Vietnam & Korea 2006

Site Visits to Vietnam and Korea, April 10 – April 29, 2006

By Sister Joyce Meyer, PBVM, Executive Director

 

I arrived in Ho Chi Minh City on Monday, April 10 and was greeted at the airport by a sister who was my host during my first visit to Vietnam six years ago and the Secretary of the Union of Superiors of Vietnam.  The sisters and I traveled to Bien Hoa, about an hour from Ho Chi Minh City, where we stayed the night at one of the sisters’ motherhouses before we began our site visits the following morning.

 

The weather was very hot and humid throughout my trip.  Since I last visited Vietnam, the South has developed greatly.  The sisters’ convents have more conveniences such as air-conditioning for their guests and better equipment in their schools.  Yet, the sisters continue to live very simply and still sleep on straw mats on low wooden beds and eat mostly rice with vegetables for their meals.

 

The streets also seem more crowded with motorbikes since my last visit.  I learned that the safest way to cross the street as a pedestrian was by walking across the middle of the street with a group of people, instead of waiting at the intersection for the continuous stream of motorbikes to stop.

 

On Tuesday, April 11, we journeyed towards Da Lat to visit projects that had received grants from the Sisters’ Fund.  Our first visit was to a home for 30 elderly and/or disabled women that is managed by one of the sisters I was with.  The women either have no families to care for them or their families are too poor to do so.

 

Afterwards, we visited a project for ethnic minorities living in the mountains.  There is one dominant tribe in Vietnam called the King’s Tribe and the smaller tribes are referred to as ethnic minorities.  Most ethnic minorities live in remote areas and are very poor.  The Sisters’ Fund awarded a grant to build three small kindergarten classrooms for the children of these families.  The children remain with the sisters all day while their parents work in the rice fields.

 

The following day, Wednesday, I met with the Union of Superiors of Vietnam in Ho Chi Minh City.  After the meeting, I visited the Union’s educational center and saw a computer project that was made possible with a grant from the Sisters’ Fund.  The center has just 10 computers for 350 sister-students.  The sisters are hoping to apply for 10 more.

 

Later that afternoon, I visited a Social Service Center that that is also a home for orphans. The Sisters’ Fund helped to furnish the center.  About 45 children reside at the center and 300 street children attend remedial classes during the day.  After completing the classes, the children will be able to attend regular schools.

 

In the evening, the sisters and I visited the only free HIV/AIDS clinic in Ho Chi Minh City, where people travel from various parts of the country to receive treatment and counseling.  The center is very small—with just three narrow rooms, open only in the afternoons for treatment and in the mornings for counseling.  The staff includes two doctors who volunteer their services.  One of the doctors practices natural medicine and applies acupressure treatments for HIV/AIDS symptoms.

 

On Thursday, April 13, I visited a training center for vulnerable young women that received a multi-year grant from the Sisters’ Fund.  The women were engaged in prostitution and the center teaches them sewing skills so they can secure jobs in local factories.  The project recently expanded to accommodate young women and their babies.  Abortion rates are very high in Vietnam and the sisters are trying to offer the young women alternative choices.
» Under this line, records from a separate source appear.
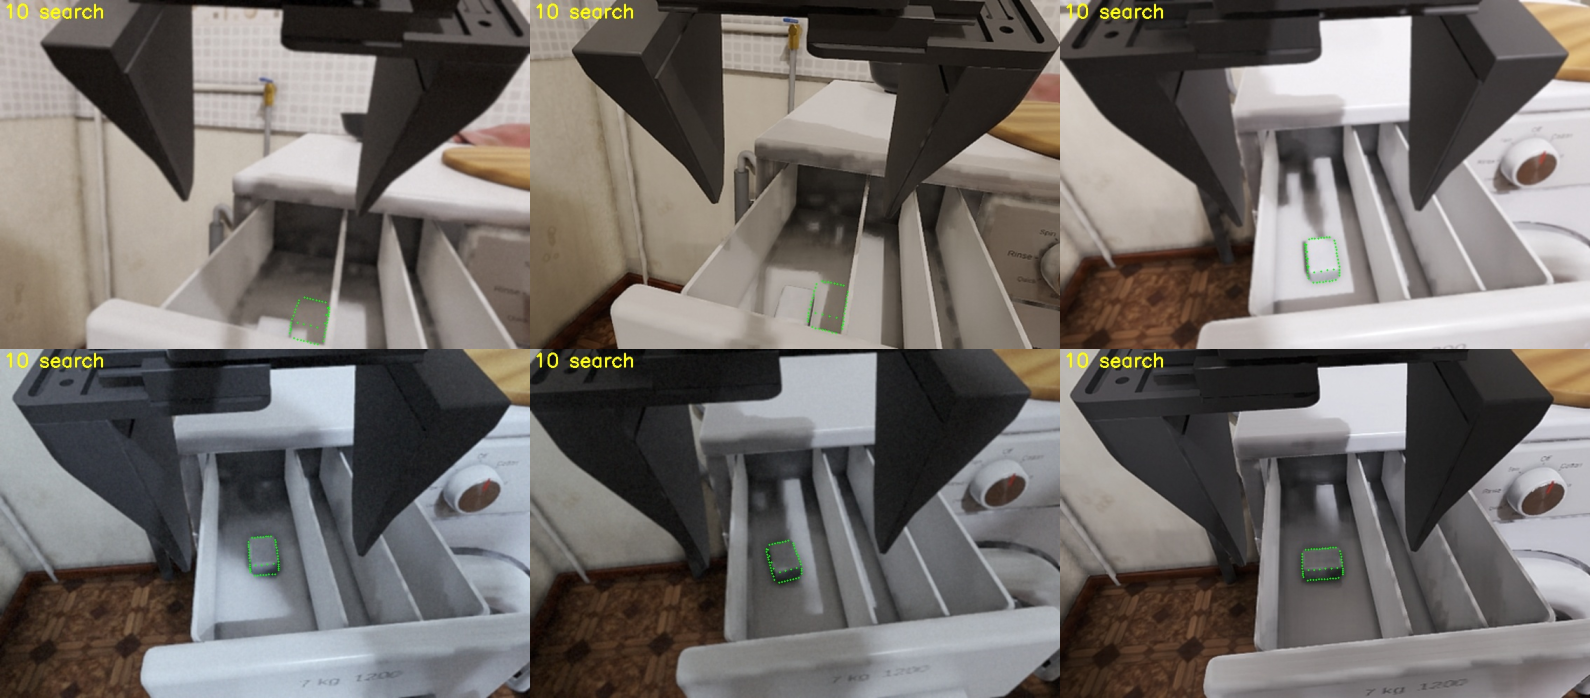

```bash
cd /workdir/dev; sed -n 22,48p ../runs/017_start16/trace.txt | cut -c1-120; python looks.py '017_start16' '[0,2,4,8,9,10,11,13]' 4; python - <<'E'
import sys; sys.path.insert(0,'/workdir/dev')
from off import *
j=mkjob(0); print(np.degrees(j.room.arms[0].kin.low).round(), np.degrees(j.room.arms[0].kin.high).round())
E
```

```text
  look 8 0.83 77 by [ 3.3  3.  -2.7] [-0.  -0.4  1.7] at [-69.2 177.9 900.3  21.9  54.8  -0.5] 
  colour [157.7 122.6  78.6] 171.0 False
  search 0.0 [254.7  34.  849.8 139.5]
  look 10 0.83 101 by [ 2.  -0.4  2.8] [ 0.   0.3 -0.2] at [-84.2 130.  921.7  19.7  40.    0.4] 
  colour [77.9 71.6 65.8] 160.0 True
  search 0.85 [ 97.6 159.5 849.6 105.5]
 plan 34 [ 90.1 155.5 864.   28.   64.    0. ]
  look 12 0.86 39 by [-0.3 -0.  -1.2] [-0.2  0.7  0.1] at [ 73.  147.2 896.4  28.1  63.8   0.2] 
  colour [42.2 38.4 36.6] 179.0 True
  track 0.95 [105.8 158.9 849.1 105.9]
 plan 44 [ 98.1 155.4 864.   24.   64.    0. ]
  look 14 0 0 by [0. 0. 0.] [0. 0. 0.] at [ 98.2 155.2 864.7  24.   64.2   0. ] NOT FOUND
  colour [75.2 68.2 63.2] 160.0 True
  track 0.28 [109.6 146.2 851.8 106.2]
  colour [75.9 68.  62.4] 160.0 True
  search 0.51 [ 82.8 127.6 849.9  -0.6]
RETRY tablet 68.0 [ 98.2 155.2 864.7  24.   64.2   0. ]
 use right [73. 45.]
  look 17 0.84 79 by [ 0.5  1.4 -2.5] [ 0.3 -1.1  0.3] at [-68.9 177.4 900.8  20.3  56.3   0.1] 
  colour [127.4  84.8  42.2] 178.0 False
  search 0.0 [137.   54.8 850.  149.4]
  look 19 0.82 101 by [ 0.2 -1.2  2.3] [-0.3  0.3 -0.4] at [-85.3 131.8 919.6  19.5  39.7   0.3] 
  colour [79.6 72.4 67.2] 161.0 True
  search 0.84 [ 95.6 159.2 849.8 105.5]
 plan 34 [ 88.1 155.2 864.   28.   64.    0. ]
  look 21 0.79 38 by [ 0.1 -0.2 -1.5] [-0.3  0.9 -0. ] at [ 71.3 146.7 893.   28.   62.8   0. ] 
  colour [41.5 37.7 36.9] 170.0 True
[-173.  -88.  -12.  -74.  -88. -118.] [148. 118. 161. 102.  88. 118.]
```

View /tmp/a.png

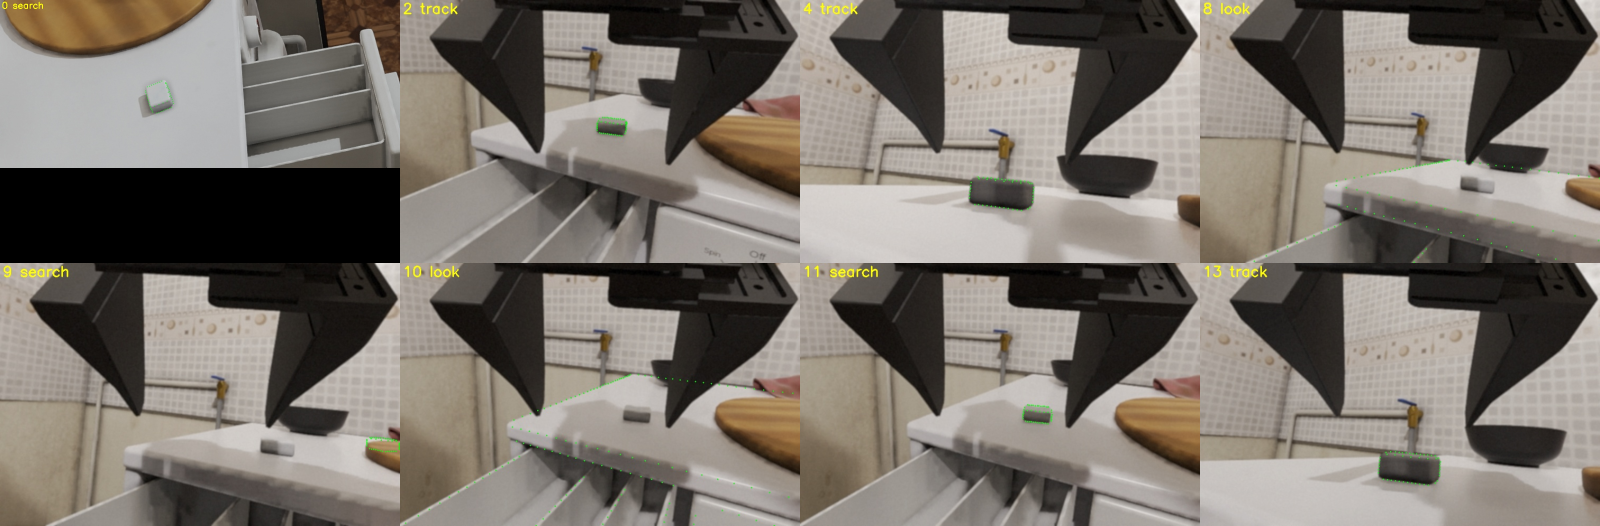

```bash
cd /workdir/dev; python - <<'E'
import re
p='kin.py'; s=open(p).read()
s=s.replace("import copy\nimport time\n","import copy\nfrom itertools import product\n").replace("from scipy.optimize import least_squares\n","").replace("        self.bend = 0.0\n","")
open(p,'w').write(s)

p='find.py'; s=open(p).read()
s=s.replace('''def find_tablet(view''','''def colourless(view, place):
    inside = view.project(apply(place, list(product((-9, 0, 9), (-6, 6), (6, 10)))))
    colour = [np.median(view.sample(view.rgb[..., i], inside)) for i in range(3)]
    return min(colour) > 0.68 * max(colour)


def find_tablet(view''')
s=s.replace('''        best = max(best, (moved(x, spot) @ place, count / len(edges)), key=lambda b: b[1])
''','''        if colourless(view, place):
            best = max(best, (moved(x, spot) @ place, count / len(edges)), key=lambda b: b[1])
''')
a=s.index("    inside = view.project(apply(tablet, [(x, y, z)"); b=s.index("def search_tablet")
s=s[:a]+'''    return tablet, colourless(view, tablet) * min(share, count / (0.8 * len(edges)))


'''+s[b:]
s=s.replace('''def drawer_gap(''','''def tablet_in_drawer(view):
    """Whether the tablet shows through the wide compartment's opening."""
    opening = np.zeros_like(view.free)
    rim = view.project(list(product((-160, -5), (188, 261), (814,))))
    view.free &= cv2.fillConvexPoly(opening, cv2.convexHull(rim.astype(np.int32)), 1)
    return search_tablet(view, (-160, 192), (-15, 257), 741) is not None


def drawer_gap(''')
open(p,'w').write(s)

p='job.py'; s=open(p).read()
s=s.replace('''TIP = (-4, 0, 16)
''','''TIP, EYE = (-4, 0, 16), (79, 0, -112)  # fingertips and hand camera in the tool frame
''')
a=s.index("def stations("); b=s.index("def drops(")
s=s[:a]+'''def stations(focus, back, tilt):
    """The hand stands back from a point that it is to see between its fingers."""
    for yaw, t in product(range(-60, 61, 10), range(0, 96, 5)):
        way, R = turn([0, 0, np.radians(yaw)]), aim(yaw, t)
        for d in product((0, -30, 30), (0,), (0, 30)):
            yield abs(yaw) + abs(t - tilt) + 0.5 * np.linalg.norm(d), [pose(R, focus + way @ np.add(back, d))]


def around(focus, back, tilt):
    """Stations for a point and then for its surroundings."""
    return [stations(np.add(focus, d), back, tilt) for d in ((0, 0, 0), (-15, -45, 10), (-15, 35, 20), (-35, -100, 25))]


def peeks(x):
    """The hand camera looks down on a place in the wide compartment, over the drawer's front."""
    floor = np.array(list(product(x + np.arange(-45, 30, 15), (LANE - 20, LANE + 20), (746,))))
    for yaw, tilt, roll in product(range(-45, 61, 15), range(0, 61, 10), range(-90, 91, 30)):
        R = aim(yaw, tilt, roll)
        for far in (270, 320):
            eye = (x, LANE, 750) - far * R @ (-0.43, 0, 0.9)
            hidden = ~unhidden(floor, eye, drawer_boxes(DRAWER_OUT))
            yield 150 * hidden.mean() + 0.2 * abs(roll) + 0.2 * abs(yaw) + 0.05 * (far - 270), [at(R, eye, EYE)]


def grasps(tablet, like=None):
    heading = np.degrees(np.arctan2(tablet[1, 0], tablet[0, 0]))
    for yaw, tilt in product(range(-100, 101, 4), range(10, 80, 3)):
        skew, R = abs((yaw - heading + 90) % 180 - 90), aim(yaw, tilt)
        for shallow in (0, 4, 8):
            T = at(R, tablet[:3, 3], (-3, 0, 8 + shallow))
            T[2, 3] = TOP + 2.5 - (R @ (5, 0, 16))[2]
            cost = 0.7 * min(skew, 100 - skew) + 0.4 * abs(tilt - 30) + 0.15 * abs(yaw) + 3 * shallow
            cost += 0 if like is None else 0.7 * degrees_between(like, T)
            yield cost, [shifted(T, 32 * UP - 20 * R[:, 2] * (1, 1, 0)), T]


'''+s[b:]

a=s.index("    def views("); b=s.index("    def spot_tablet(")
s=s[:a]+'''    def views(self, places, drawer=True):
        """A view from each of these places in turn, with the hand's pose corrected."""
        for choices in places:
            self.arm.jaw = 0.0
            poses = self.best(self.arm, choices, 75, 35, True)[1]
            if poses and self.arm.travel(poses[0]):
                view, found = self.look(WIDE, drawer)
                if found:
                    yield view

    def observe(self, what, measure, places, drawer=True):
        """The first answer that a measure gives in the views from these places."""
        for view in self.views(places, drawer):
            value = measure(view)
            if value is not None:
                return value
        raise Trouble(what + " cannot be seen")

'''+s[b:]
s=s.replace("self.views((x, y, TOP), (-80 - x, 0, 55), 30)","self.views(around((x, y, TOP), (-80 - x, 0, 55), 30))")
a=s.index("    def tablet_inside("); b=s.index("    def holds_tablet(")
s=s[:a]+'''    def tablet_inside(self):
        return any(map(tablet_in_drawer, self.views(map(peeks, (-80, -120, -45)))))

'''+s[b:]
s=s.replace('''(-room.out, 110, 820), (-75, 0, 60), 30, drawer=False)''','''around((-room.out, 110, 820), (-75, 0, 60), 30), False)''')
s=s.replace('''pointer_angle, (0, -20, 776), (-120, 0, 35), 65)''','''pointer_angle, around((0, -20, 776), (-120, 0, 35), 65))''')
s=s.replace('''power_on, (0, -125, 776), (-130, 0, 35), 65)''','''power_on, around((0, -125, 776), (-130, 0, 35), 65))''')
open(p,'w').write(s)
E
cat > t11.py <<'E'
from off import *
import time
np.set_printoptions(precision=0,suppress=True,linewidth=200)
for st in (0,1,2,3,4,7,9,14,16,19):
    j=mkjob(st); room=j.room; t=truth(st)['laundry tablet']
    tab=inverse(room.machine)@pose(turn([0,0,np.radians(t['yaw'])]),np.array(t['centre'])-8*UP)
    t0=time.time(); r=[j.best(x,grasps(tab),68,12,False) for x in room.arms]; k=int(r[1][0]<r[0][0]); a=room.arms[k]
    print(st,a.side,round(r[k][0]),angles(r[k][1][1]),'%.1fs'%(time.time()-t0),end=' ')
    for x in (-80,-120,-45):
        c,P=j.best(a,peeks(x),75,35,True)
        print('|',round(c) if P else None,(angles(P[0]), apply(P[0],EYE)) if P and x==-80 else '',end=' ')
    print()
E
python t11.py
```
The sisters used their grant to expand the center.

 

The next project we visited was also a home for vulnerable women and children in an outlying suburb of the city.  The sister in-charge of the project has a small house that she shares with six mothers and their children.  The sister has successful income-generating projects to support the home—the women make rosaries that are sold to European markets and sister manages a cashew farm where the nuts are grown, harvested, roasted and sold to a company in France.

 

The following morning, we visited a project that cares for about 100 children—mostly orphans and children with mental and physical handicaps.  Recently, the project relocated to a new residence where half of the children live.  The older children weave grasses into simple furniture and storage boxes that are sold to help with operating expenses.  As we were going to the new facility, we passed about 15 boys and girls on bicycles, returning to the center from their school, 14 miles away.  The sisters are hoping to receive funding for a “bus” to transport the children because the bike ride to school is very tiring.  The school “bus” is merely a motorcycle with a box on the back with benches for the children to sit.

 

On Saturday, April 15, I visited sisters that built a new clinic with assistance from the Sisters’ Fund.  The clinic is in a very poor area of the city.  The former one had become too small for their large number of patients.  The sisters also have a kindergarten that they have been able to beautifully renovate and upgrade with an elevator, thanks to donors from overseas.  On the second floor, there is an auditorium that local communist officials use for meetings.

 

*****

 

On Easter Sunday, April 16, I flew north, with the Secretary of the Union of Superiors, to Hanoi.  After we landed, we drove about two hours northeast, to Hatay, to visit a new local congregation.  The sisters have an interesting history—each woman somehow took charge of a church in her community and kept the faith alive among the Catholic people.  The Bishop of the diocese invited the women to form a religious community and go through novitiate formation.  The women had to learn everything about religious life and discipline, theology and spirituality, and also obtain a secondary and/or vocational education.  The Bishop gave them a house that they renovated and upgraded with toilets, a simple kitchen and furnishings.  The sisters have an innovative pig project where they use the manure to produce gas for cooking.  They also have a small kindergarten with three classrooms attached to their house.  To earn income for themselves, they embroider decorations on sweaters for a local company.  As I listened to how much the sisters achieved, I was filled with amazement at their courage and willingness to begin this new venture.

 

After the visit, we traveled several hours south to Nam Dinh for the night; on Monday morning, we drove another 45 minutes to Y Yen.  Over the past six years, the Sisters’ Fund helped to develop a clinic and four kindergartens in the area.  Only one of the kindergartens is specifically for Catholic children.  It is the poorest school because Catholic, ethnic minorities are usually the poorest of the population.  When the first children began attending school, they were very malnourished, so the sisters requested funds to purchase soybean machines for each school to make milk.  With just two cups of soymilk each day, the children’s health greatly improved.  The sisters use the leftover bean product to feed their pigs.  The sisters have also combined their efforts with a nearby vocational school to upgrade the teaching standards of local teachers to the national level.

 

On Tuesday, April 18, our second day in Y Yen, we visited the sisters’ four-room clinic.  The clinic received a grant to purchase a laboratory microscope.  After the sisters gained the confidence of the public through their hard work, they were able to convince the government to provide a doctor and dentist once a week—at the government’s expense.    The sisters have a good relationship with the communist officials in the area and they have influenced the government to pave the streets leading to the sisters’ clinic, kindergartens and vocational school.  This has made it easier for the locals to travel, especially during the rainy season.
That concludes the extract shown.